“Well, I thought I was going to do something productive today, but I guess I’m spending the rest of it doing this.”

– Me, preparing to write an entire essay in response to a commenter who suggested I don’t actually know something I actually know

I consider myself a “recovering know-it-all,” I used to be the kinda kid who would always leap at the chance to correct people or share some irrelevant piece of trivia just to let everybody know, “I know this thing and you didn’t – this is impressive.” I’ve tried to rein in this mentality as I grew up, but that part of me is still in there, desperate to have everyone know how much of a clever little boy he is.

He’s especially loud whenever I make silly little comics that may misrepresent some real life facts for the sake of humor, efficient storytelling, or just because I like it better that way. “But that’s not how it works!” my inner know-it-all tells me, “Write a worse, but more factually accurate, joke or else the internet nerds are going to think you’re dumb!” Then I just grab that pretentious little brat, shove him in the lockers of my mind, and write the comic I wanted to.
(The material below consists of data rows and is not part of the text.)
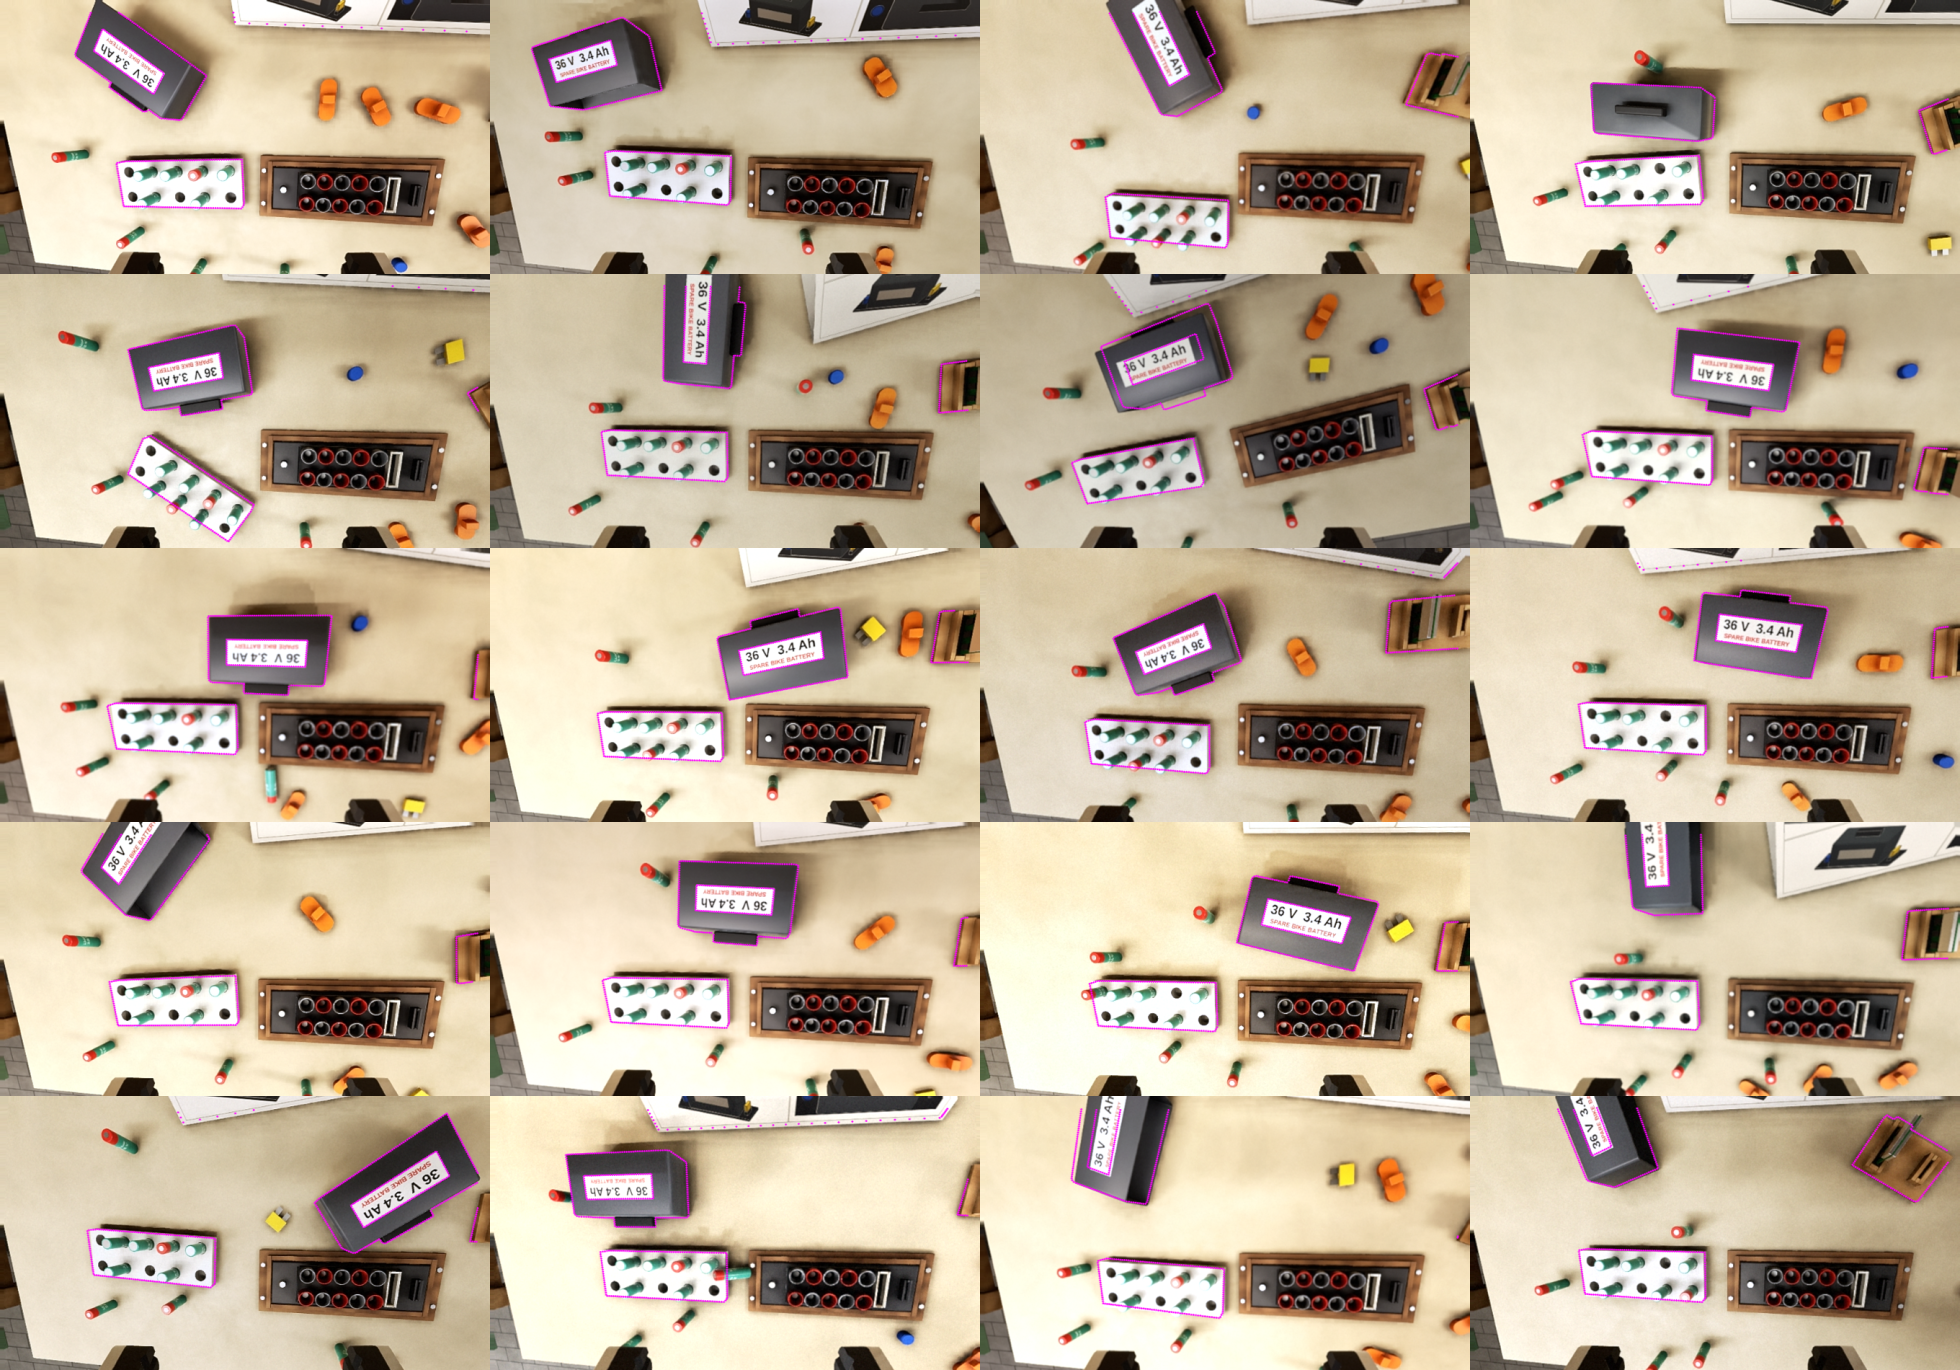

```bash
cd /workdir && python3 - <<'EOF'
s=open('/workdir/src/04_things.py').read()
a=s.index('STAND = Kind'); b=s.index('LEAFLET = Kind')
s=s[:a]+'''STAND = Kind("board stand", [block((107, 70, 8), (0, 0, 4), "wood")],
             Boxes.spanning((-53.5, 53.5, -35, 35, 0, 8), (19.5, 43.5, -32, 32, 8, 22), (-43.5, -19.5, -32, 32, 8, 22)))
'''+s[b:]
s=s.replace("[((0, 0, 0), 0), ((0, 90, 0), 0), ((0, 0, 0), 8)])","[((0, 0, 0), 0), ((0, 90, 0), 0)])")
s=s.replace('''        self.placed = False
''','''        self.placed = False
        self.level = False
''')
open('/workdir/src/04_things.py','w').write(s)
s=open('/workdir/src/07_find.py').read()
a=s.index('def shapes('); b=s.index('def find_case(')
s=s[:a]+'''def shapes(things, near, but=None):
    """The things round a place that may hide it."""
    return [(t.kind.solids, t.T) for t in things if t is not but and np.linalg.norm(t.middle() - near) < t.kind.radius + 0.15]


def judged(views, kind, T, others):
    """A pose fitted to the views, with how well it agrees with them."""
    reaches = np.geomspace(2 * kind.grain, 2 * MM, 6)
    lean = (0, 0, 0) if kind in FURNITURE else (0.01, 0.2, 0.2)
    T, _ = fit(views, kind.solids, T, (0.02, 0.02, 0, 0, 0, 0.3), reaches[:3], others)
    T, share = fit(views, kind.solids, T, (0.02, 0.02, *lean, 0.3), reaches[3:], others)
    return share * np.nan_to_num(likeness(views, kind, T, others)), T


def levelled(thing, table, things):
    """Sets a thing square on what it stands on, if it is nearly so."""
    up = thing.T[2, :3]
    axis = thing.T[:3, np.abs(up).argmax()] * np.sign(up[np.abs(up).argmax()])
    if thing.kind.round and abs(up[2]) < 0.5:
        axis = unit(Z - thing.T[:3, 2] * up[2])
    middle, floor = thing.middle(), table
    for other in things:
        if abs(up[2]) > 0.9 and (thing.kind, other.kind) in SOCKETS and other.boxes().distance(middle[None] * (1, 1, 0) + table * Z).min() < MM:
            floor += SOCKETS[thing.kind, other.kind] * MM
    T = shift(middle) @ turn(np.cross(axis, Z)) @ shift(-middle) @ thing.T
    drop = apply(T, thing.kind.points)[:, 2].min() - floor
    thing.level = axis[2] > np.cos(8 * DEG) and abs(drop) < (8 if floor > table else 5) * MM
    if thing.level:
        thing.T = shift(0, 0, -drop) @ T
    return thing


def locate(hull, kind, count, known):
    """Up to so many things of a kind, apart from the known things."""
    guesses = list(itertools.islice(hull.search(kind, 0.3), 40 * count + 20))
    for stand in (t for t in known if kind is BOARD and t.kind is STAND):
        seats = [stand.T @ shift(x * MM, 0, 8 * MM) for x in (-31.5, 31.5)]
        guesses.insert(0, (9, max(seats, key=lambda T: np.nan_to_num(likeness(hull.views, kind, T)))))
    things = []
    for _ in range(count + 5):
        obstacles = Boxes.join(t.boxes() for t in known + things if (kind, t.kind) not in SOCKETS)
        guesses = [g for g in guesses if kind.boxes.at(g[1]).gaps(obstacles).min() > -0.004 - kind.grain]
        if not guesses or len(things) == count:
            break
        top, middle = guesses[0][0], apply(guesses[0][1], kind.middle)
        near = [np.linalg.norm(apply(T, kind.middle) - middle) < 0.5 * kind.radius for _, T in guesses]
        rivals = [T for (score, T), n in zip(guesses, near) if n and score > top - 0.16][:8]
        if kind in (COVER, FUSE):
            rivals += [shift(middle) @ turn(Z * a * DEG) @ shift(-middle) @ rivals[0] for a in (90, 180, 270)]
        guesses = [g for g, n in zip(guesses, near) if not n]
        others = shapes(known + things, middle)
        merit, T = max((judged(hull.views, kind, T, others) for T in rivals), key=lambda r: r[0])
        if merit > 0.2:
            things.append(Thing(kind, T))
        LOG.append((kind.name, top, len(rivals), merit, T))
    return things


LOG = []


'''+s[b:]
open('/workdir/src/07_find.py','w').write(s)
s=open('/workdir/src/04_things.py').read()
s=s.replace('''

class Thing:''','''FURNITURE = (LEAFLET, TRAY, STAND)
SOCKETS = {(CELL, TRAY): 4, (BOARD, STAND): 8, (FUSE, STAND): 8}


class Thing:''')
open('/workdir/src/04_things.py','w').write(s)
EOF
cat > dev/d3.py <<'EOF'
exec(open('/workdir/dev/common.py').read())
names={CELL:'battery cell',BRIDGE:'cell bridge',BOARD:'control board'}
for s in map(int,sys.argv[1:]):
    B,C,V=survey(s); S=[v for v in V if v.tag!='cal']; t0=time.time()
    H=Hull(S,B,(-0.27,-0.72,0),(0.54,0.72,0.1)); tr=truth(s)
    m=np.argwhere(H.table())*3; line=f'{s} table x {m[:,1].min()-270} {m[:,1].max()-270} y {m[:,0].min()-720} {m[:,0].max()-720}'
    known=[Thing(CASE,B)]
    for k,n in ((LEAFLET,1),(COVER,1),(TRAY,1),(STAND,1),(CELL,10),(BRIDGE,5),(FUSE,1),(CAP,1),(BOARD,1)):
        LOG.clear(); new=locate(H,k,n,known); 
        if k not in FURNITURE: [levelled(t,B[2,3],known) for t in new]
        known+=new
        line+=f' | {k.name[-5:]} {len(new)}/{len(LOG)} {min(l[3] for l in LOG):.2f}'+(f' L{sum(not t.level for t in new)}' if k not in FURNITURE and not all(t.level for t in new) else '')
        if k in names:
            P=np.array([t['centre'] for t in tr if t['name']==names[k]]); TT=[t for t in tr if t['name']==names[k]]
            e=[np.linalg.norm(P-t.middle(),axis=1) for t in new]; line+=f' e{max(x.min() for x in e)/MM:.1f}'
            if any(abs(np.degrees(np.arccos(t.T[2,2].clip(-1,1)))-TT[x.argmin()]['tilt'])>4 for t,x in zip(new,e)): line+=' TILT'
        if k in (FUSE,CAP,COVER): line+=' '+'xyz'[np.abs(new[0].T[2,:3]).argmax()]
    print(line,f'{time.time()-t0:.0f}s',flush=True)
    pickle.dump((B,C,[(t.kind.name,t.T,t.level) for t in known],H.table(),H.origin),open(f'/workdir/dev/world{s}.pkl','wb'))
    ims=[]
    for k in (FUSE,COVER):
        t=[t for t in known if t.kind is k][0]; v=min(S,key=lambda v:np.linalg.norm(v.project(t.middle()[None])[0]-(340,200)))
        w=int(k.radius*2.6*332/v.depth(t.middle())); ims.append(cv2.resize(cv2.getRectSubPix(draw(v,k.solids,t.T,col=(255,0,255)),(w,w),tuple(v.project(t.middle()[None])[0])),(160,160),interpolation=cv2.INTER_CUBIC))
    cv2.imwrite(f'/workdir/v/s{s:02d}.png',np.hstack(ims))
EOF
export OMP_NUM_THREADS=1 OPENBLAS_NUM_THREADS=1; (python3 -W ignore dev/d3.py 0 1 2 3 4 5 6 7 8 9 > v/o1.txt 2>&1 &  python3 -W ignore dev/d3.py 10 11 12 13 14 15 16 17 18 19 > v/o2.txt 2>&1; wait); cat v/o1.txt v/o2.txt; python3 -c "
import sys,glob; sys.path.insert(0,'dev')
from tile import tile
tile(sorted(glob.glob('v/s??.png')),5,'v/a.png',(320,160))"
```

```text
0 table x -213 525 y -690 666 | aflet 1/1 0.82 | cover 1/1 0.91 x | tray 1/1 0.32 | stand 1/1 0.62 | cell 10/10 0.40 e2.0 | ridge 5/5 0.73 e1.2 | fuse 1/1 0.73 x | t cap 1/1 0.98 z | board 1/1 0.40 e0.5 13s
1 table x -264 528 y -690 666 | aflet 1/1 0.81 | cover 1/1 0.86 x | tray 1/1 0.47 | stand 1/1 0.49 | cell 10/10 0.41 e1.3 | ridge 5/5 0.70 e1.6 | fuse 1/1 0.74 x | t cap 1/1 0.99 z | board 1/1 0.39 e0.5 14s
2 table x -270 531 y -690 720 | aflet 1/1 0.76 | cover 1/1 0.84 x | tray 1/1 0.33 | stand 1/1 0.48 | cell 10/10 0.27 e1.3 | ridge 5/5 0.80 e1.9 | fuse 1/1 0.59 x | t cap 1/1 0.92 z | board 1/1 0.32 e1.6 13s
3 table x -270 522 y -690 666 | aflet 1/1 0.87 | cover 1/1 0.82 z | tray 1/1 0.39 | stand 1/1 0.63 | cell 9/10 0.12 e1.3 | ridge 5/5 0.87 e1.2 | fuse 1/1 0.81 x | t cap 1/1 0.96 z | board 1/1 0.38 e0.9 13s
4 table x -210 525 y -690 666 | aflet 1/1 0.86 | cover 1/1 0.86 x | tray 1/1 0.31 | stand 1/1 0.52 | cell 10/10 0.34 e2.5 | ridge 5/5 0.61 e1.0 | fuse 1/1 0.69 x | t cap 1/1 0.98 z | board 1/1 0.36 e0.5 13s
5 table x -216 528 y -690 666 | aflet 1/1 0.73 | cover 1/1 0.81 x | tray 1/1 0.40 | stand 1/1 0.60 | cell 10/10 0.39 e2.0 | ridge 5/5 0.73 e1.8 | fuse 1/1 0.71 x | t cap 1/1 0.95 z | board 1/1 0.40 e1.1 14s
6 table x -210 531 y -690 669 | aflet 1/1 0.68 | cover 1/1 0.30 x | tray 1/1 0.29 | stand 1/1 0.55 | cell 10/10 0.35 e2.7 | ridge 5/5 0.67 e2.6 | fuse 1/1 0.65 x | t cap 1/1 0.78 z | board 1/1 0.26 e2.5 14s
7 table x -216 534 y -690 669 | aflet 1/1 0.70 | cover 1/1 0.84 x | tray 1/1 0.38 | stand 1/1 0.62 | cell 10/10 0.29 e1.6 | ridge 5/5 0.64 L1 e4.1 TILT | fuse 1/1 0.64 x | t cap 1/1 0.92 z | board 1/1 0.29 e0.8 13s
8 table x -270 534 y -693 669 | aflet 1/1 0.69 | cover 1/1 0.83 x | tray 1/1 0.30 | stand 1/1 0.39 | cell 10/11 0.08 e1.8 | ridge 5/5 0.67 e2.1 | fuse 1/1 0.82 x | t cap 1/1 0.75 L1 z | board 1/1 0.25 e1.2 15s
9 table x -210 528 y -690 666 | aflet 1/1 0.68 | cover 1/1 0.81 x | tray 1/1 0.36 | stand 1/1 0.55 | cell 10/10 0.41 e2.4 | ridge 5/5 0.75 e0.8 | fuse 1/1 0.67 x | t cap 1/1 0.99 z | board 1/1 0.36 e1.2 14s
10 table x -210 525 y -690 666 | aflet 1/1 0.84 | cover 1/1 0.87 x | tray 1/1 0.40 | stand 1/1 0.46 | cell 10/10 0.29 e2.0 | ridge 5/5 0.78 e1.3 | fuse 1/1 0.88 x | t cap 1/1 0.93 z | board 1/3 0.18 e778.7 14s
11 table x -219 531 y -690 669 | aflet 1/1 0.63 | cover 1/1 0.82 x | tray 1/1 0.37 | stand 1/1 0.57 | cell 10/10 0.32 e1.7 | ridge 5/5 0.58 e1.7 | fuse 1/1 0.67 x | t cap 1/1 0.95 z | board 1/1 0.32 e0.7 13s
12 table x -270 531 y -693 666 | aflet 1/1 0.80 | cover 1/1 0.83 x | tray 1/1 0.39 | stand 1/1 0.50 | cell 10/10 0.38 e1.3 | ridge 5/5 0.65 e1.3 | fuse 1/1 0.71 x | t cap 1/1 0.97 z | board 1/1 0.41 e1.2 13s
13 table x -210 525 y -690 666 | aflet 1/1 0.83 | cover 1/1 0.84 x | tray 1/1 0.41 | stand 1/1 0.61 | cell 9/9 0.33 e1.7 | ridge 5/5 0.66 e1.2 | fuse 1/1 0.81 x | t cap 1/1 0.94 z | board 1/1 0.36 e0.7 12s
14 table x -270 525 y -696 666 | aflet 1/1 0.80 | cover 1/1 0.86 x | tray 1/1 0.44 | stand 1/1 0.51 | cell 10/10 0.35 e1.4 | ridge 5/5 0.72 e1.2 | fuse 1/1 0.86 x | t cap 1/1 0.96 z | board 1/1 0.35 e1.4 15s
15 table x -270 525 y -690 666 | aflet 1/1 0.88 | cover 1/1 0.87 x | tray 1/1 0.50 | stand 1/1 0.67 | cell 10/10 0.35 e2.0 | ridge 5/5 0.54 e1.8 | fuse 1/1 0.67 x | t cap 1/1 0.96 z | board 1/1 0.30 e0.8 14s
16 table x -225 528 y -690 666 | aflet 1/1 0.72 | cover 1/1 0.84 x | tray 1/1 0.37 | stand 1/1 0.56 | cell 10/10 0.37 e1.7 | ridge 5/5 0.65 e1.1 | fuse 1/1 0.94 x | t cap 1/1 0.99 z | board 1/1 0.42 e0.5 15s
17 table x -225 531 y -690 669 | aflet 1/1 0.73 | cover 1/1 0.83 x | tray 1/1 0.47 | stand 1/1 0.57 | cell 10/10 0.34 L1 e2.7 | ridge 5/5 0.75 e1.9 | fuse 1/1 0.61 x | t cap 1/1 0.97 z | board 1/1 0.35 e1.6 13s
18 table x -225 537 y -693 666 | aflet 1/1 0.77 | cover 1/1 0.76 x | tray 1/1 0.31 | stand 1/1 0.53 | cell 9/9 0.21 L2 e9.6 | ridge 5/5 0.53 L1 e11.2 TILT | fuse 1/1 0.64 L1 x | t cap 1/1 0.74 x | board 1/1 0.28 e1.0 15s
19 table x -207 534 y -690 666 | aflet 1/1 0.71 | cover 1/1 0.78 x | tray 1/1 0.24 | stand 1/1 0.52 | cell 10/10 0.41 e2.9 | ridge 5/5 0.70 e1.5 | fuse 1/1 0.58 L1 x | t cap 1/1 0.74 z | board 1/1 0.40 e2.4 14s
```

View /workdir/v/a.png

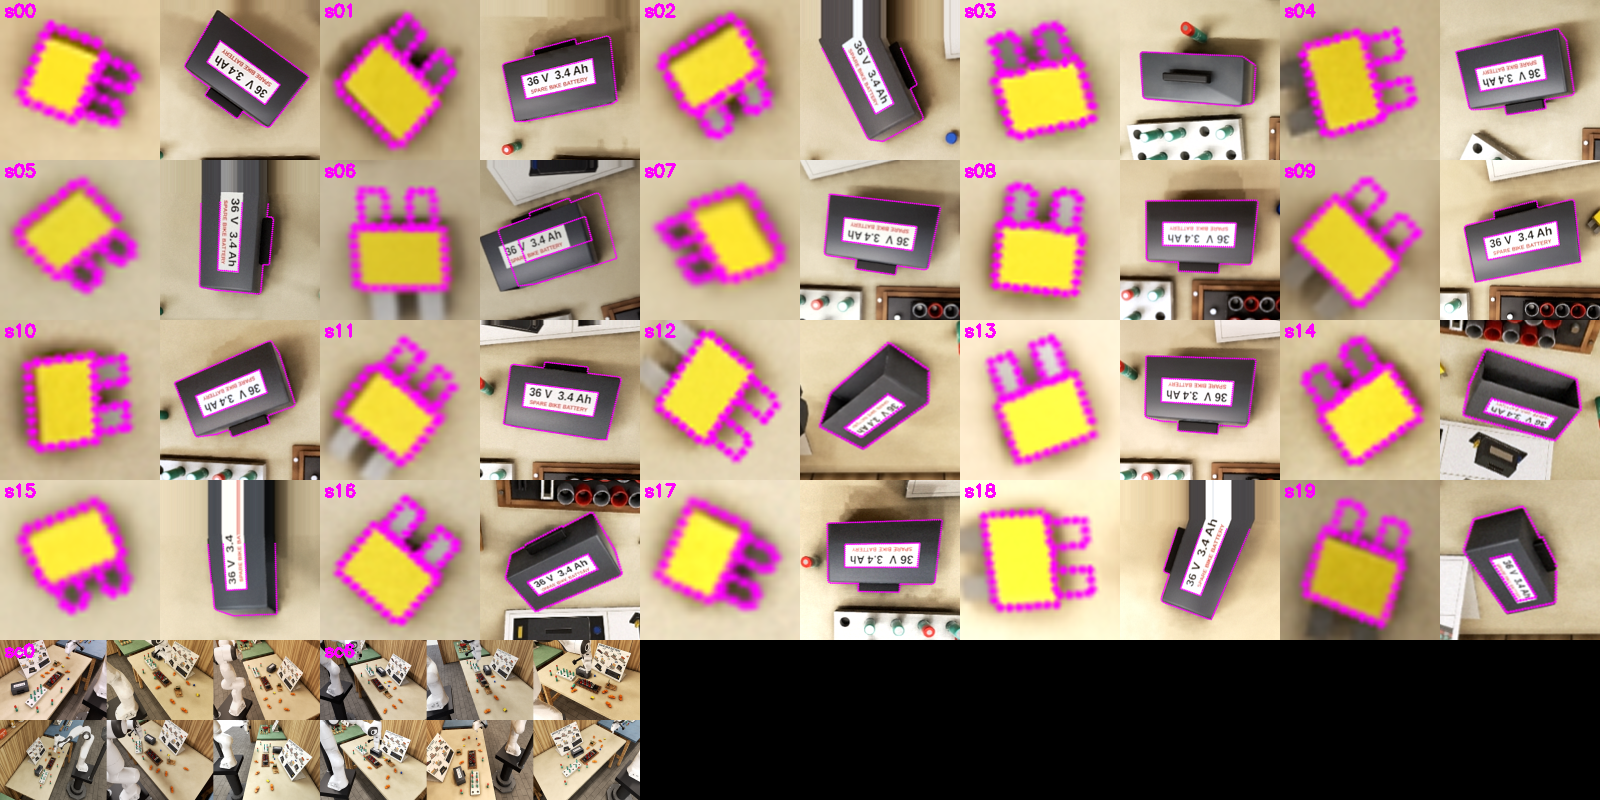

But of course, the know-it-all is right (he always has to be), and these kinds of comics always bring out the “um-actuallies” eager to prove that they do, in fact, know some incredibly basic stuff about things. “Um, actually, male bees don’t have stingers!” “Um, actually, big cats don’t care about laser pointers because they don’t hunt small prey!” “Um, actually, Hawaii is part of the United States!” (the last one was especially annoying because the comic doesn’t actually say otherwise)

And it’s made me learn something about myself – my ego absolutely cannot stand the idea of anyone, strangers or otherwise, thinking I’m ignorant of something I’m not actually ignorant about. If these comments were just along the lines of, “fun fact, contrary to this comic, X is actually Y!” then I’d be more fine with it – but these guys simply cannot express these ideas through any other means than, “Obviously, whoever wrote this comic has absolutely no idea that X is actually Y, otherwise they would never have made such a glaring mistake in their work!”

I’m usually a lurker when it comes to internet discussions – have been for my over 20 years on the internet – so I almost never respond to any comments, good or bad. But I’ve discovered that this is the most foolproof method of forcing social interaction out of me. I’m not proud of it, I fully acknowledge it’s a personal flaw of mine, but dammit, I just wanted to write a story about gay bees!